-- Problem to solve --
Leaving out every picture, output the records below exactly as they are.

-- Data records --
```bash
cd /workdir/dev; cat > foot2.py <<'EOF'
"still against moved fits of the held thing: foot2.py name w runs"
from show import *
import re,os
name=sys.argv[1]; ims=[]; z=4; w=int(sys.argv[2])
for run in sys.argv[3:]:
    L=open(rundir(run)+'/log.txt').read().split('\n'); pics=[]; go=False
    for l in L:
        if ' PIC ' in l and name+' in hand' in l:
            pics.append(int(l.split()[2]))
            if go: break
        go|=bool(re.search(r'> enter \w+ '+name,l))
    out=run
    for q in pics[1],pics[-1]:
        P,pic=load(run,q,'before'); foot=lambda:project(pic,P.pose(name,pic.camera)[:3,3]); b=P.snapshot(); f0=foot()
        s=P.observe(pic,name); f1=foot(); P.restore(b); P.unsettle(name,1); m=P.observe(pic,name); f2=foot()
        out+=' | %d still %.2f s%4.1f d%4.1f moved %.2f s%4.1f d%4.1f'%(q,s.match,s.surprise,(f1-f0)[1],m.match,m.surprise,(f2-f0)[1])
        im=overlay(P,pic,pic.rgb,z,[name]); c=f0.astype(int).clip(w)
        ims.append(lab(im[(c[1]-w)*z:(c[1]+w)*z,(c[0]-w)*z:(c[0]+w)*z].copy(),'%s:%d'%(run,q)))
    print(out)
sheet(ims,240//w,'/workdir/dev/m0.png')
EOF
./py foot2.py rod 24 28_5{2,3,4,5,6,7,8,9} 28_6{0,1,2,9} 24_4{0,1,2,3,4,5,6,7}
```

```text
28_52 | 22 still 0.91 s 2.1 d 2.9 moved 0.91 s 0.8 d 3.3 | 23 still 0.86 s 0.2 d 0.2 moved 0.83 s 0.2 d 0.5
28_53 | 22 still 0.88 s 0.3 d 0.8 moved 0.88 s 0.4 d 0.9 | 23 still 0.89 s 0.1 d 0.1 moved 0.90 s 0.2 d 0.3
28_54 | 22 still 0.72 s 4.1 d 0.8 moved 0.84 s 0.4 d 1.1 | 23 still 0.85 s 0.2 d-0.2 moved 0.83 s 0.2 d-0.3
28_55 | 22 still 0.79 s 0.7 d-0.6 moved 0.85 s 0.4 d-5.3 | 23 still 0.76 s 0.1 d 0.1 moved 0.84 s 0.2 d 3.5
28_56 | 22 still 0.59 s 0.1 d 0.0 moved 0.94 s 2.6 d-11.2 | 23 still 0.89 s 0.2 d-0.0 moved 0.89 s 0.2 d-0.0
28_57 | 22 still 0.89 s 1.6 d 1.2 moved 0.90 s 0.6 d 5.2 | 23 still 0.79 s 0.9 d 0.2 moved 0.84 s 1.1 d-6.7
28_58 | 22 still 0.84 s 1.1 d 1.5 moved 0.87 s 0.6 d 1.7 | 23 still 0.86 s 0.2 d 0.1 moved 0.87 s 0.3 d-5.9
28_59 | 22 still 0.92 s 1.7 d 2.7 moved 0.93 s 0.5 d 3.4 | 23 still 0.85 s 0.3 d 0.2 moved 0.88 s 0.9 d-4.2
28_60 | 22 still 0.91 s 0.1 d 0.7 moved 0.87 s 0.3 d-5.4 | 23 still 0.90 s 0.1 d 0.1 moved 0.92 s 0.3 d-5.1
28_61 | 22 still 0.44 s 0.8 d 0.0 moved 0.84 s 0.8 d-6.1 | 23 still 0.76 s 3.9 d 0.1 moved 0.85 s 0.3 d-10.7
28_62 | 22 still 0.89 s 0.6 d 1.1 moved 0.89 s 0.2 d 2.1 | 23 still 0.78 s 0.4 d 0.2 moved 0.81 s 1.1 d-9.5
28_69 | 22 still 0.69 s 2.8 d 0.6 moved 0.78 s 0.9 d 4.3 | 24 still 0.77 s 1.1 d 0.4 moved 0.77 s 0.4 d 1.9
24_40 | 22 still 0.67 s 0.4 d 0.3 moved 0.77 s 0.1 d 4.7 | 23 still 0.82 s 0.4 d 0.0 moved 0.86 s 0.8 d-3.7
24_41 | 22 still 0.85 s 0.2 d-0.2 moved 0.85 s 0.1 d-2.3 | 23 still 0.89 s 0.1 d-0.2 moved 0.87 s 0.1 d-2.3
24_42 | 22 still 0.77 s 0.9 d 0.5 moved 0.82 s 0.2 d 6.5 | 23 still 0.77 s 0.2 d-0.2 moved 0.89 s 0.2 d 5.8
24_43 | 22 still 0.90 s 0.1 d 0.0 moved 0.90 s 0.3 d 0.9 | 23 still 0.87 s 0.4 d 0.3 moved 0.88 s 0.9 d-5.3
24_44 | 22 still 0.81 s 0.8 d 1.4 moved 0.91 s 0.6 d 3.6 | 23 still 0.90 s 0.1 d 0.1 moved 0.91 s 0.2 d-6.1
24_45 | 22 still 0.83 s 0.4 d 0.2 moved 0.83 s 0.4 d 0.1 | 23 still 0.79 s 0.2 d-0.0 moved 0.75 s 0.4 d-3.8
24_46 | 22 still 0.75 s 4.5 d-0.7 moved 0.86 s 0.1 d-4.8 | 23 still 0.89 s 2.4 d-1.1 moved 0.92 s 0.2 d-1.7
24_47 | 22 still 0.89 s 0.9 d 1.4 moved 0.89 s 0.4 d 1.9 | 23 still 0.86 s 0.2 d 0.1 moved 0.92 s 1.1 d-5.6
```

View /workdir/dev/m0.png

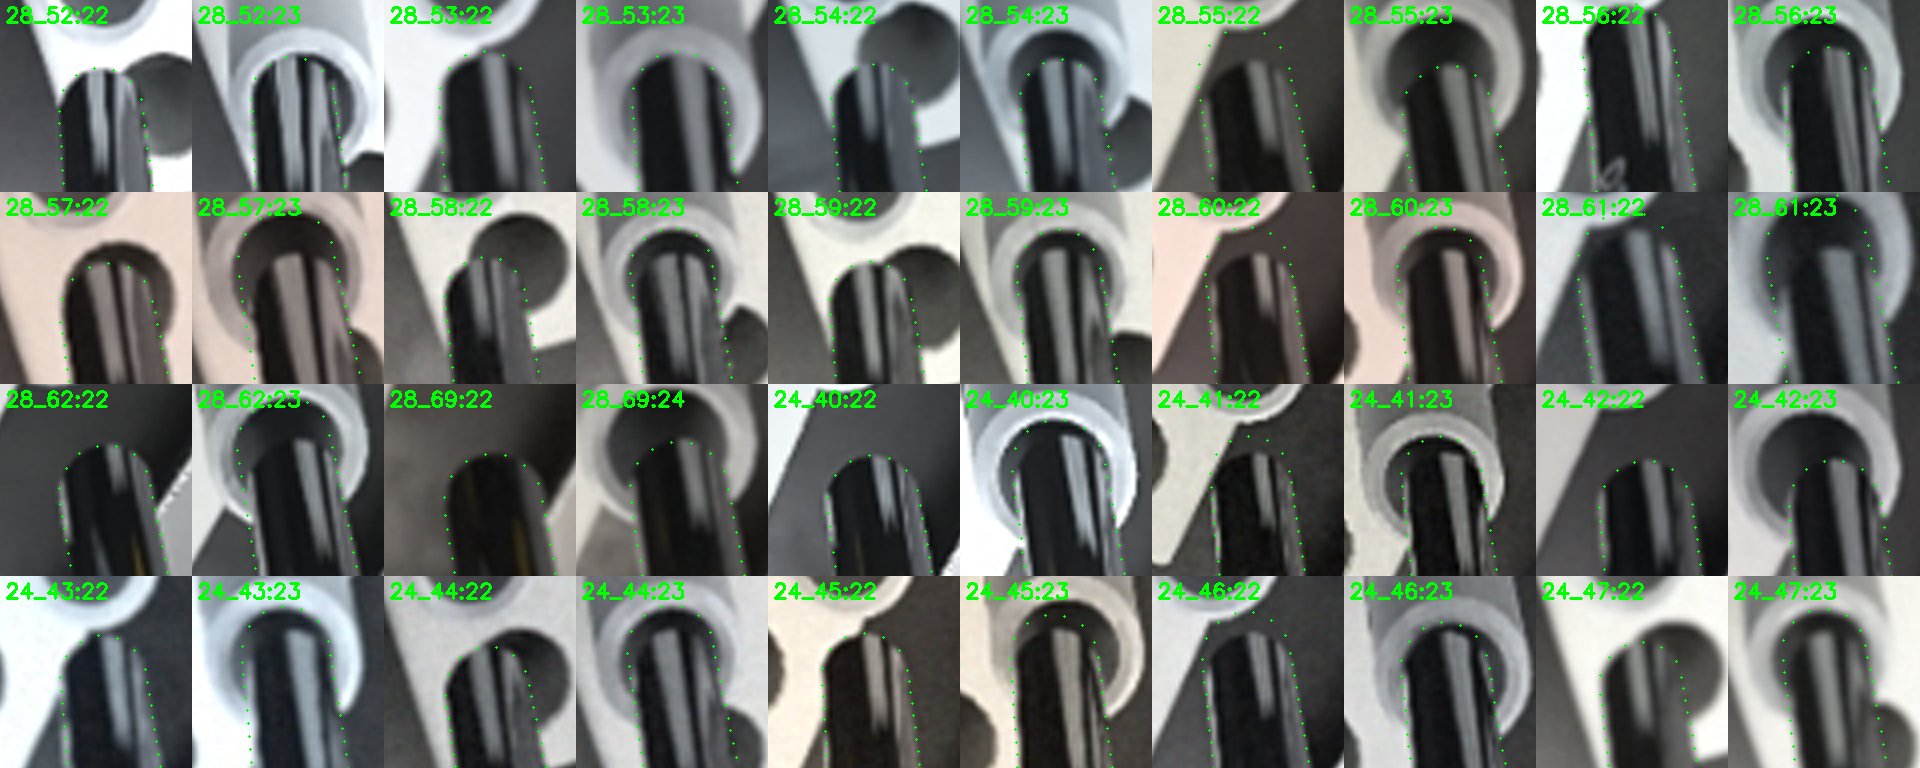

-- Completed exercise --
```bash
cd /workdir/dev; cat > foot2.py <<'EOF'
"still against moved fits of the held thing: foot2.py name w runs"
from show import *
import re,os
name=sys.argv[1]; ims=[]; z=4; w=int(sys.argv[2])
for run in sys.argv[3:]:
    L=open(rundir(run)+'/log.txt').read().split('\n'); pics=[]; go=False
    for l in L:
        if ' PIC ' in l and name+' in hand' in l:
            pics.append(int(l.split()[2]))
            if go: break
        go|=bool(re.search(r'> enter \w+ '+name,l))
    out=run
    for q in pics[1],pics[-1]:
        P,pic=load(run,q,'before'); foot=lambda:project(pic,P.pose(name,pic.camera)[:3,3]); b=P.snapshot(); f0=foot()
        s=P.observe(pic,name); f1=foot(); P.restore(b); P.unsettle(name,1); m=P.observe(pic,name); f2=foot()
        out+=' | %d still %.2f s%4.1f d%4.1f moved %.2f s%4.1f d%4.1f'%(q,s.match,s.surprise,(f1-f0)[1],m.match,m.surprise,(f2-f0)[1])
        im=overlay(P,pic,pic.rgb,z,[name]); c=f0.astype(int).clip(w)
        ims.append(lab(im[(c[1]-w)*z:(c[1]+w)*z,(c[0]-w)*z:(c[0]+w)*z].copy(),'%s:%d'%(run,q)))
    print(out)
sheet(ims,240//w,'/workdir/dev/m0.png')
EOF
./py foot2.py rod 24 28_5{2,3,4,5,6,7,8,9} 28_6{0,1,2,9} 24_4{0,1,2,3,4,5,6,7}
```

```text
28_52 | 22 still 0.91 s 2.1 d 2.9 moved 0.91 s 0.8 d 3.3 | 23 still 0.86 s 0.2 d 0.2 moved 0.83 s 0.2 d 0.5
28_53 | 22 still 0.88 s 0.3 d 0.8 moved 0.88 s 0.4 d 0.9 | 23 still 0.89 s 0.1 d 0.1 moved 0.90 s 0.2 d 0.3
28_54 | 22 still 0.72 s 4.1 d 0.8 moved 0.84 s 0.4 d 1.1 | 23 still 0.85 s 0.2 d-0.2 moved 0.83 s 0.2 d-0.3
28_55 | 22 still 0.79 s 0.7 d-0.6 moved 0.85 s 0.4 d-5.3 | 23 still 0.76 s 0.1 d 0.1 moved 0.84 s 0.2 d 3.5
28_56 | 22 still 0.59 s 0.1 d 0.0 moved 0.94 s 2.6 d-11.2 | 23 still 0.89 s 0.2 d-0.0 moved 0.89 s 0.2 d-0.0
28_57 | 22 still 0.89 s 1.6 d 1.2 moved 0.90 s 0.6 d 5.2 | 23 still 0.79 s 0.9 d 0.2 moved 0.84 s 1.1 d-6.7
28_58 | 22 still 0.84 s 1.1 d 1.5 moved 0.87 s 0.6 d 1.7 | 23 still 0.86 s 0.2 d 0.1 moved 0.87 s 0.3 d-5.9
28_59 | 22 still 0.92 s 1.7 d 2.7 moved 0.93 s 0.5 d 3.4 | 23 still 0.85 s 0.3 d 0.2 moved 0.88 s 0.9 d-4.2
28_60 | 22 still 0.91 s 0.1 d 0.7 moved 0.87 s 0.3 d-5.4 | 23 still 0.90 s 0.1 d 0.1 moved 0.92 s 0.3 d-5.1
28_61 | 22 still 0.44 s 0.8 d 0.0 moved 0.84 s 0.8 d-6.1 | 23 still 0.76 s 3.9 d 0.1 moved 0.85 s 0.3 d-10.7
28_62 | 22 still 0.89 s 0.6 d 1.1 moved 0.89 s 0.2 d 2.1 | 23 still 0.78 s 0.4 d 0.2 moved 0.81 s 1.1 d-9.5
28_69 | 22 still 0.69 s 2.8 d 0.6 moved 0.78 s 0.9 d 4.3 | 24 still 0.77 s 1.1 d 0.4 moved 0.77 s 0.4 d 1.9
24_40 | 22 still 0.67 s 0.4 d 0.3 moved 0.77 s 0.1 d 4.7 | 23 still 0.82 s 0.4 d 0.0 moved 0.86 s 0.8 d-3.7
24_41 | 22 still 0.85 s 0.2 d-0.2 moved 0.85 s 0.1 d-2.3 | 23 still 0.89 s 0.1 d-0.2 moved 0.87 s 0.1 d-2.3
24_42 | 22 still 0.77 s 0.9 d 0.5 moved 0.82 s 0.2 d 6.5 | 23 still 0.77 s 0.2 d-0.2 moved 0.89 s 0.2 d 5.8
24_43 | 22 still 0.90 s 0.1 d 0.0 moved 0.90 s 0.3 d 0.9 | 23 still 0.87 s 0.4 d 0.3 moved 0.88 s 0.9 d-5.3
24_44 | 22 still 0.81 s 0.8 d 1.4 moved 0.91 s 0.6 d 3.6 | 23 still 0.90 s 0.1 d 0.1 moved 0.91 s 0.2 d-6.1
24_45 | 22 still 0.83 s 0.4 d 0.2 moved 0.83 s 0.4 d 0.1 | 23 still 0.79 s 0.2 d-0.0 moved 0.75 s 0.4 d-3.8
24_46 | 22 still 0.75 s 4.5 d-0.7 moved 0.86 s 0.1 d-4.8 | 23 still 0.89 s 2.4 d-1.1 moved 0.92 s 0.2 d-1.7
24_47 | 22 still 0.89 s 0.9 d 1.4 moved 0.89 s 0.4 d 1.9 | 23 still 0.86 s 0.2 d 0.1 moved 0.92 s 1.1 d-5.6
```

View /workdir/dev/m0.png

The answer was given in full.